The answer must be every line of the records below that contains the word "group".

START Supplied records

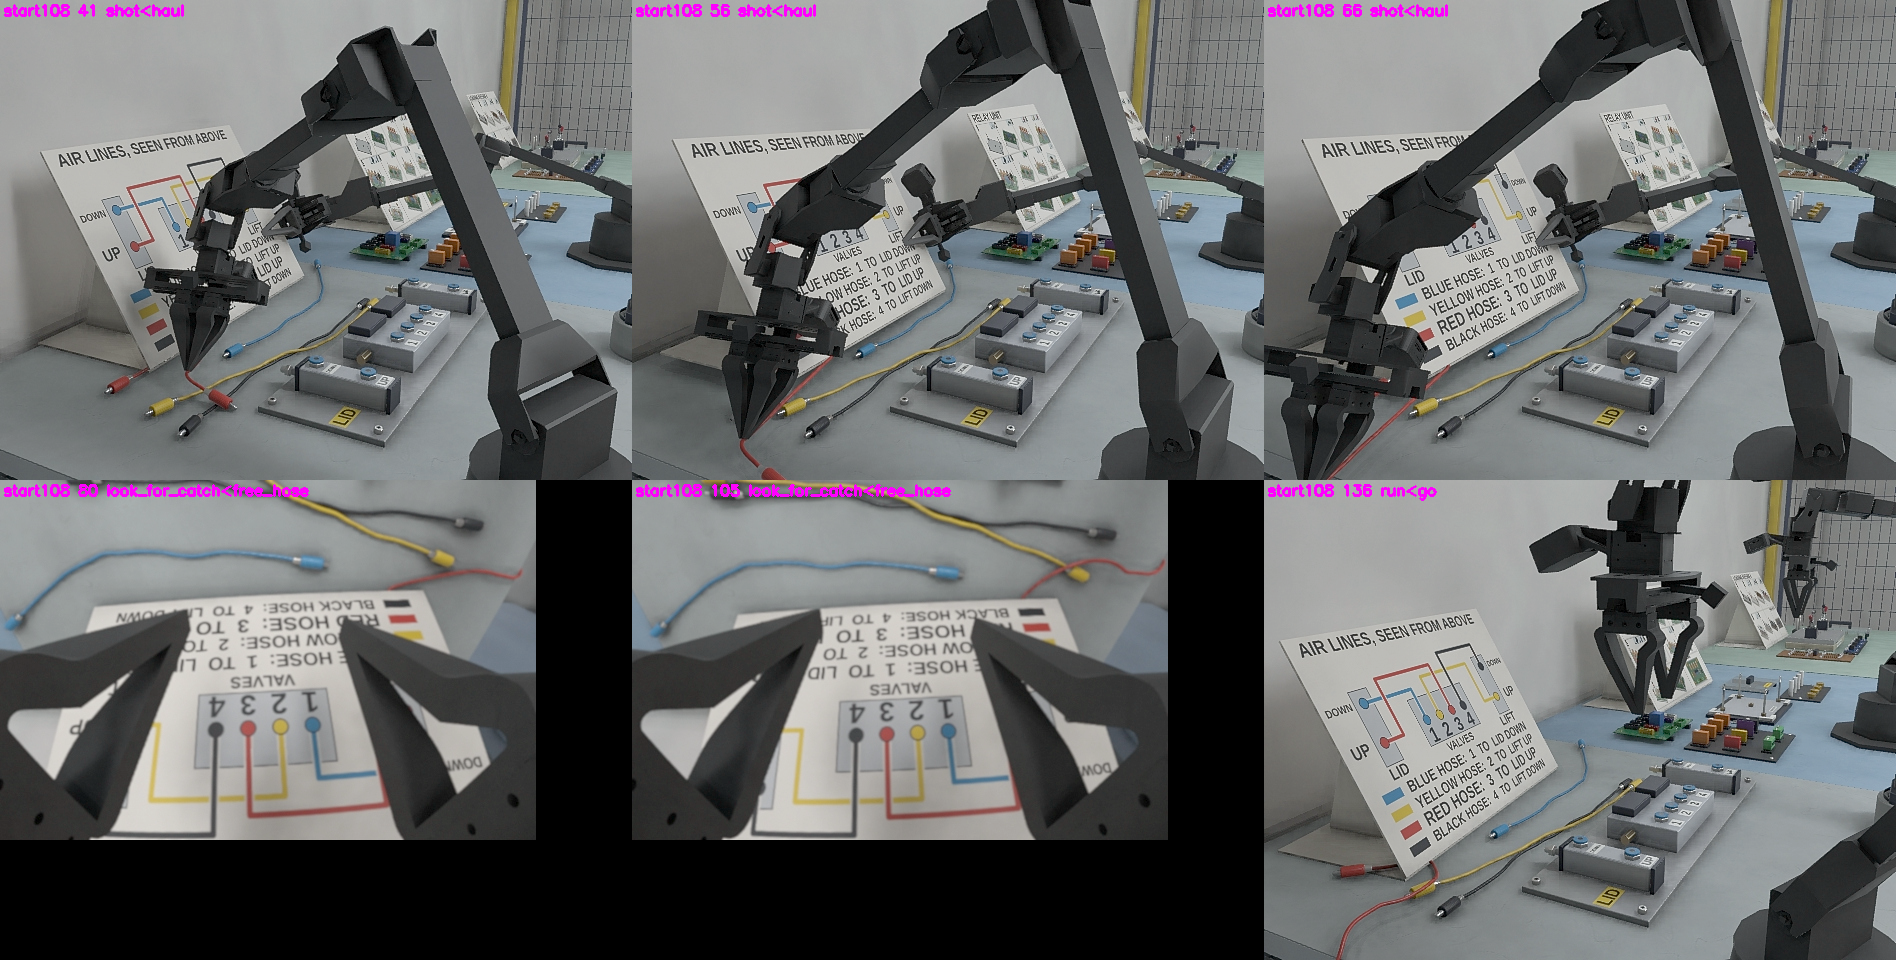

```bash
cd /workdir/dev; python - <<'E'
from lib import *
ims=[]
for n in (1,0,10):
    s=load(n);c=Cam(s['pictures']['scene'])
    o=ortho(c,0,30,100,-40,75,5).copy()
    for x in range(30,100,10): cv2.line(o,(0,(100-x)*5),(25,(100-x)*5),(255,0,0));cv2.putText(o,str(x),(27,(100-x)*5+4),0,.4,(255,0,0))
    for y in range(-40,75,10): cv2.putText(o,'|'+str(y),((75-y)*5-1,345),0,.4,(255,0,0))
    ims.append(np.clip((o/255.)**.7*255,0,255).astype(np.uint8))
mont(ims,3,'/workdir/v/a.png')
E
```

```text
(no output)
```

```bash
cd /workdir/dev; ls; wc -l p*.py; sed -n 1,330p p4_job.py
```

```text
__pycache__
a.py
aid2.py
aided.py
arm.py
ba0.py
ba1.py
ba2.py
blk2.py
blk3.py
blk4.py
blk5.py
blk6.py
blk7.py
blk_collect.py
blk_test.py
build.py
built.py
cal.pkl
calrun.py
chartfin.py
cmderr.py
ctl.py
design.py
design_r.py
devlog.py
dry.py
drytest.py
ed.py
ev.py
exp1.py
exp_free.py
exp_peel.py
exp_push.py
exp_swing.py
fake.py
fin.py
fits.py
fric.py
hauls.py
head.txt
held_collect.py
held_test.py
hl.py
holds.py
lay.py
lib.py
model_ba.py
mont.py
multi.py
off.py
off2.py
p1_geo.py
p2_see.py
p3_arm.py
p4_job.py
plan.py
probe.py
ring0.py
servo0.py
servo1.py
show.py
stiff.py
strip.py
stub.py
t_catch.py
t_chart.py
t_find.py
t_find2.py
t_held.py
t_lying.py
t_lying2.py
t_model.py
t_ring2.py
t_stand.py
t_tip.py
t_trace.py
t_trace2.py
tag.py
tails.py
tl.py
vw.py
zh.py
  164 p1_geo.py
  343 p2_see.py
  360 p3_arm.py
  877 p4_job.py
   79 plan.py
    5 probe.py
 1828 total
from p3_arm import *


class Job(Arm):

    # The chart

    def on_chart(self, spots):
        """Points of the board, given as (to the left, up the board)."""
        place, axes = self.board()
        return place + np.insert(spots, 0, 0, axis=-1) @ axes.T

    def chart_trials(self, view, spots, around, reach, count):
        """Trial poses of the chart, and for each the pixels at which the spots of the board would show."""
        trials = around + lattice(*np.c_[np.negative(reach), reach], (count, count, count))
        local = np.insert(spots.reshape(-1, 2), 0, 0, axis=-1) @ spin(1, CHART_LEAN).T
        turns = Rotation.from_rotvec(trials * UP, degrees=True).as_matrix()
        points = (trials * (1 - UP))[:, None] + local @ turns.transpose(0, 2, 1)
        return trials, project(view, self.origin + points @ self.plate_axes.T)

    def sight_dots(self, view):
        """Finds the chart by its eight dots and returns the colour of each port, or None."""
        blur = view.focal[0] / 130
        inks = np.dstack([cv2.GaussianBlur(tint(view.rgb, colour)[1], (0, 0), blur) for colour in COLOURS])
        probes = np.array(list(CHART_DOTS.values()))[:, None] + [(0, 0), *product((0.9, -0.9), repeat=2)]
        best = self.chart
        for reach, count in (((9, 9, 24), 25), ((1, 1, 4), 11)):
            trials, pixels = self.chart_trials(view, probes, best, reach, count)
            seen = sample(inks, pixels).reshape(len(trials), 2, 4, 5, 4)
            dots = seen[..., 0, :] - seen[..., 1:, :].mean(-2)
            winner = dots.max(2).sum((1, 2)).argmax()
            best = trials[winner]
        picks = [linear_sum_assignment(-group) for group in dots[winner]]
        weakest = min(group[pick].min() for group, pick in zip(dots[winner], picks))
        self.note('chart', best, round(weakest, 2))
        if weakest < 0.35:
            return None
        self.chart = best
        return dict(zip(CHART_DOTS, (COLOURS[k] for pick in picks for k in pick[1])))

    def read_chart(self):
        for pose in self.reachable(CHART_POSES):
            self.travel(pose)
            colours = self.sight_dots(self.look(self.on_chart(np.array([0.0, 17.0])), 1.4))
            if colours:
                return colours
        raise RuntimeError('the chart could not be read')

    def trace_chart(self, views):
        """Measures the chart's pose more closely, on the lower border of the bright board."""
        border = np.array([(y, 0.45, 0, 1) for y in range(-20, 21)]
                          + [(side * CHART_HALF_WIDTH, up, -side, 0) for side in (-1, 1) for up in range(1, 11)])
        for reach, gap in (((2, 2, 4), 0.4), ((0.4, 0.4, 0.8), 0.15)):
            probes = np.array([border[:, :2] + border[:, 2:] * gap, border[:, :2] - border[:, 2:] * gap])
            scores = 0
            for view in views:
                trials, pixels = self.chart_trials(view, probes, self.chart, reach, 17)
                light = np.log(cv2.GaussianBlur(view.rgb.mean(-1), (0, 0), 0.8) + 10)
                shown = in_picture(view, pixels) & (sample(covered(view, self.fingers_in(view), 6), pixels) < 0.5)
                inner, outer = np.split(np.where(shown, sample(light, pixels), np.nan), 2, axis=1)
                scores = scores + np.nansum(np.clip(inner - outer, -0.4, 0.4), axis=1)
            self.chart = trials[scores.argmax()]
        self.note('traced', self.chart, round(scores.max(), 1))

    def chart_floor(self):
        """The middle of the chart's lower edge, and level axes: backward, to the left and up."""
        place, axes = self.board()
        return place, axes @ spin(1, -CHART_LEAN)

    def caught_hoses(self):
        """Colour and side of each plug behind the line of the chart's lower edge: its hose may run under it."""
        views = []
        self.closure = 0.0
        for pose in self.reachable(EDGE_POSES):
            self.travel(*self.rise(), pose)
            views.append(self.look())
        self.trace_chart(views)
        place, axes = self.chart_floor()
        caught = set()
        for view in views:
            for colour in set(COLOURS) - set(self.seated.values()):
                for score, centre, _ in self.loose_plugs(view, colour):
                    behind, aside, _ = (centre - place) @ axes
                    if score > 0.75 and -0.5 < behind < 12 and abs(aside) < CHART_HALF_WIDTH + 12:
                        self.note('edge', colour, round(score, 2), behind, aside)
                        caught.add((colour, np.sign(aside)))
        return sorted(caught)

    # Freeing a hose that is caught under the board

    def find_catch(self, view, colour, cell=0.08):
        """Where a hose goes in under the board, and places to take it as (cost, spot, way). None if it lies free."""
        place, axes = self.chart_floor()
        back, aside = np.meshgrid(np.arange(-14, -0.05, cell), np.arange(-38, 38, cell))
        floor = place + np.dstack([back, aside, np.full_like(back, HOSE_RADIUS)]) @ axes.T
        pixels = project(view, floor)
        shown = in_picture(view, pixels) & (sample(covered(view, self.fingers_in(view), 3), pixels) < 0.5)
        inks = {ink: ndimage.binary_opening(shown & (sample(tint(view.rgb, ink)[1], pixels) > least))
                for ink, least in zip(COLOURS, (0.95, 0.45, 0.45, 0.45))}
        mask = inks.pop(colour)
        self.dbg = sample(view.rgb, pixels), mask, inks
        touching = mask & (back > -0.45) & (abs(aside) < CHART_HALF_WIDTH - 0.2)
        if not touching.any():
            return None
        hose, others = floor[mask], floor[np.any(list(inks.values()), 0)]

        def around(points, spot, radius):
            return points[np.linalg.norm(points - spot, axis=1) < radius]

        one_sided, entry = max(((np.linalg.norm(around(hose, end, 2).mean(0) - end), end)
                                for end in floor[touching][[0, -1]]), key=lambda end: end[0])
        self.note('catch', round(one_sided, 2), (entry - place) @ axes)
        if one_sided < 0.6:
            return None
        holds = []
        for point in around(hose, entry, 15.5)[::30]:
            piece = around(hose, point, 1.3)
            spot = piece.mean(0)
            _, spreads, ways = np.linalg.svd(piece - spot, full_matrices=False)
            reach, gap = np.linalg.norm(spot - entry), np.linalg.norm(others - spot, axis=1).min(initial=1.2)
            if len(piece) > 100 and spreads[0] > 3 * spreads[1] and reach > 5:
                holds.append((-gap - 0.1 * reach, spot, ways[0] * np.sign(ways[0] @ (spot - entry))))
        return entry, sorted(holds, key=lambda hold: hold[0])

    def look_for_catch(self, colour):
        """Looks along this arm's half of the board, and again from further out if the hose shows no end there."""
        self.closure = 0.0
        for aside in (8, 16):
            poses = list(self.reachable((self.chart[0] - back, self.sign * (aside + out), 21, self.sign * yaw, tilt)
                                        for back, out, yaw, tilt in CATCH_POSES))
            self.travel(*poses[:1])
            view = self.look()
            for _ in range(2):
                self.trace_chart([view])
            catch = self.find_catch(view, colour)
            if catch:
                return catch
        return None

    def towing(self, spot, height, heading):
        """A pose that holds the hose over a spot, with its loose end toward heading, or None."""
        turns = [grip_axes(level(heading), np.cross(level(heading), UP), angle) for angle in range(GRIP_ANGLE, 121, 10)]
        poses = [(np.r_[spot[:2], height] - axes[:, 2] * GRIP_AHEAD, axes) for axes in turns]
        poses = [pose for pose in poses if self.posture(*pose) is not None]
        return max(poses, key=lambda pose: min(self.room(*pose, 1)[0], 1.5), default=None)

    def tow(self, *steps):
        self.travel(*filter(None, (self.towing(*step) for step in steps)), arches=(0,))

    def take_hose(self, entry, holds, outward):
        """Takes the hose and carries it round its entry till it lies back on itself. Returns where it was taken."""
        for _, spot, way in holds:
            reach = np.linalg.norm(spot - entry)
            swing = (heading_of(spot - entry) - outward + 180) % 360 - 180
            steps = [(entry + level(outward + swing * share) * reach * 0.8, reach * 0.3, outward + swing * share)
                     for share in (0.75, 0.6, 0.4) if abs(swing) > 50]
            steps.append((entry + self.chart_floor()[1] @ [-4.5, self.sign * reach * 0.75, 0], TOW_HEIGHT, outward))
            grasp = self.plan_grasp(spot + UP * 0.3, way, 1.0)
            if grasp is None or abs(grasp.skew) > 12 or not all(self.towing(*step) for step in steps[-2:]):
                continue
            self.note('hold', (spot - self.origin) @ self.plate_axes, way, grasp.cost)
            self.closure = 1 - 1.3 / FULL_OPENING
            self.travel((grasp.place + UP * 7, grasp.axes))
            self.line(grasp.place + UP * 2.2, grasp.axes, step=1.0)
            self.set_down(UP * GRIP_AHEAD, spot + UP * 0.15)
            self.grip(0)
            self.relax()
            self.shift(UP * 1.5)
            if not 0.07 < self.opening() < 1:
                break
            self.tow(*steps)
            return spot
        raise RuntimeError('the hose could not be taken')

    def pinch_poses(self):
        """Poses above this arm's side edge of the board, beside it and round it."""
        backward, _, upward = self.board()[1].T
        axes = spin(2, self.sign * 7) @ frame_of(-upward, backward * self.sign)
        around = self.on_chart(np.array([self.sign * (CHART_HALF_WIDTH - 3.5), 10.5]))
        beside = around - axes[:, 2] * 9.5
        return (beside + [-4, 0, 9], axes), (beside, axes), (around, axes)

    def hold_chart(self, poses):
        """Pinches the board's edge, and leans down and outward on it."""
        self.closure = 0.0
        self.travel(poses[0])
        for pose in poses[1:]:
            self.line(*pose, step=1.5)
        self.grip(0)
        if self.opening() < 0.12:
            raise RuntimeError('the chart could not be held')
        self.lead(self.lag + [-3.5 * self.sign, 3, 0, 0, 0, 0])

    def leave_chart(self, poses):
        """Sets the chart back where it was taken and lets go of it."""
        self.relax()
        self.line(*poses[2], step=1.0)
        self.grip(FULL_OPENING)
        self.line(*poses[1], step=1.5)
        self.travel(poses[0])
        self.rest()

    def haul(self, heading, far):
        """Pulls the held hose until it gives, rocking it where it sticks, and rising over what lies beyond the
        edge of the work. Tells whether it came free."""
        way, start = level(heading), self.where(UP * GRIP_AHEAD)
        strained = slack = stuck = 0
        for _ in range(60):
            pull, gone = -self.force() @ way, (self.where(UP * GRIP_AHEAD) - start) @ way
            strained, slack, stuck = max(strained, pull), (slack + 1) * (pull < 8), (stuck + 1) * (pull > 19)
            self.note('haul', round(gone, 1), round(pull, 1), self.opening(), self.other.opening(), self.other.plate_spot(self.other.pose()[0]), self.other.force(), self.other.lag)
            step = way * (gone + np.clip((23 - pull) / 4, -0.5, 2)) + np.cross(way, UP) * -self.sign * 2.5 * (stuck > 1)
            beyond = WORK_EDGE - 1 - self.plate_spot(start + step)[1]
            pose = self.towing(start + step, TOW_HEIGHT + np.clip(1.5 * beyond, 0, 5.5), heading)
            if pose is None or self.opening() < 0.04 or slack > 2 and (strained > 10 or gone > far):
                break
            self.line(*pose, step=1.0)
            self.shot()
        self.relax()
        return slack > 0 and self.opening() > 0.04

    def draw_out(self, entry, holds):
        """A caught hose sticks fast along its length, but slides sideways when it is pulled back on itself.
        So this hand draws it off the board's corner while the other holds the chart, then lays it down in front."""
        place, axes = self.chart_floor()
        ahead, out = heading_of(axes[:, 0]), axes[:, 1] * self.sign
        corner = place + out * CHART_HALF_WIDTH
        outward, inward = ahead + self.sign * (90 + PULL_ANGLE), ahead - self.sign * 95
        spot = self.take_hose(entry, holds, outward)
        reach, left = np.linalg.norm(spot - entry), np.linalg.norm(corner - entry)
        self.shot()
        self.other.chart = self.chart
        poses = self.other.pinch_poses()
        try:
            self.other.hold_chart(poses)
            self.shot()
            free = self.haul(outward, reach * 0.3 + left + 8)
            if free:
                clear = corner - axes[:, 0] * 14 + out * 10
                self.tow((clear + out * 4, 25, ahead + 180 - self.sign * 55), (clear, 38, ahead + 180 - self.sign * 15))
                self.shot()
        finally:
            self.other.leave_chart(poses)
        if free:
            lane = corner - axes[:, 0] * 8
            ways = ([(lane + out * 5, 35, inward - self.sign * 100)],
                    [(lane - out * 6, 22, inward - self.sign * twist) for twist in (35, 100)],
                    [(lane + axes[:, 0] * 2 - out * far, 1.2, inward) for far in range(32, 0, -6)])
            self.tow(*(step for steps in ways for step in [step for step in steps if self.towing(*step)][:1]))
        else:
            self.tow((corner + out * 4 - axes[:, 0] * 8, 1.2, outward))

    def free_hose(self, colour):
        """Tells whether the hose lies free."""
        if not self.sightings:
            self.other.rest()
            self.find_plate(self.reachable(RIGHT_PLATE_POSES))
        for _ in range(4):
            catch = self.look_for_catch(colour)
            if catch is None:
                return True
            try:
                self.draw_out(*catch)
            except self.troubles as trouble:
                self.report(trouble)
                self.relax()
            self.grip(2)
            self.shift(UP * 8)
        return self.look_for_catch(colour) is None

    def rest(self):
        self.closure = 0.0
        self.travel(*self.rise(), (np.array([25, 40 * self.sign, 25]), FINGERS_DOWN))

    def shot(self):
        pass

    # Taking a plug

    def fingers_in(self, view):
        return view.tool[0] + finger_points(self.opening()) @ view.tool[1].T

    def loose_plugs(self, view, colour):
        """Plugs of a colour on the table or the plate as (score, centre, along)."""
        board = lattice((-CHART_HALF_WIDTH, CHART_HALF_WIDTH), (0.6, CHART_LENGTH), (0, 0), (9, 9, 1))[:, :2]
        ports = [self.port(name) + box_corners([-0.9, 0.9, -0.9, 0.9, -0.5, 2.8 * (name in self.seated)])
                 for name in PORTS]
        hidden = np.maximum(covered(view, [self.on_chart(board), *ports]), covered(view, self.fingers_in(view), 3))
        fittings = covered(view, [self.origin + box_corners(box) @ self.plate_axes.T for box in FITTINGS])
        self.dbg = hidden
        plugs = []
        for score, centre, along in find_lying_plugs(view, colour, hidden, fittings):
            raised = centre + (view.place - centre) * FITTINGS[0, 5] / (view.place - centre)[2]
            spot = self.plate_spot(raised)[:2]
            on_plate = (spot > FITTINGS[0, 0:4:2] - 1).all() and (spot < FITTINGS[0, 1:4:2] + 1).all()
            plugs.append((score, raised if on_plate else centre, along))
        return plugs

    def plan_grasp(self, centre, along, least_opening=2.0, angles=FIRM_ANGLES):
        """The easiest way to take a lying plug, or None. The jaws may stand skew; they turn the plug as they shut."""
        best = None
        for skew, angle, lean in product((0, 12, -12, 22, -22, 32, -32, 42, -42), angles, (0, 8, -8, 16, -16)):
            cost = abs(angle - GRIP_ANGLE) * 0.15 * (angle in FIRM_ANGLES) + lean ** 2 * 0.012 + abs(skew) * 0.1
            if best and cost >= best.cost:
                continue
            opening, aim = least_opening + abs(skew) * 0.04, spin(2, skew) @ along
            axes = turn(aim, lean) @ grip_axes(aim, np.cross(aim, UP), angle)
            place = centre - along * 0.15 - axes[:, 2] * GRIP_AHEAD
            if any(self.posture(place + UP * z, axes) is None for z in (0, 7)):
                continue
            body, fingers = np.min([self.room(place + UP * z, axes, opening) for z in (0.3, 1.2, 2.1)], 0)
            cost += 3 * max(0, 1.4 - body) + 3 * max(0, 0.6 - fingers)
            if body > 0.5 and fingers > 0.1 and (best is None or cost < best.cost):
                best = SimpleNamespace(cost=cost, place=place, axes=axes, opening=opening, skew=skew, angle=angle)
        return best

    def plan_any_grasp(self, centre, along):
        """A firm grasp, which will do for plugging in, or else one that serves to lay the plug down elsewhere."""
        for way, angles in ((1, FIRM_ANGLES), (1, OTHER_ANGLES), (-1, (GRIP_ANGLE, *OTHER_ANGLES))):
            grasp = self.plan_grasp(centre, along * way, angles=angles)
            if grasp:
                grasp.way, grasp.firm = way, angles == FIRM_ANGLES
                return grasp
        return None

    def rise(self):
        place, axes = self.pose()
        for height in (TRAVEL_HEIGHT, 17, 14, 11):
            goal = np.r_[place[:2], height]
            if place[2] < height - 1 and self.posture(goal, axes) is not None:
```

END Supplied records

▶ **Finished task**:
        picks = [linear_sum_assignment(-group) for group in dots[winner]]
        weakest = min(group[pick].min() for group, pick in zip(dots[winner], picks))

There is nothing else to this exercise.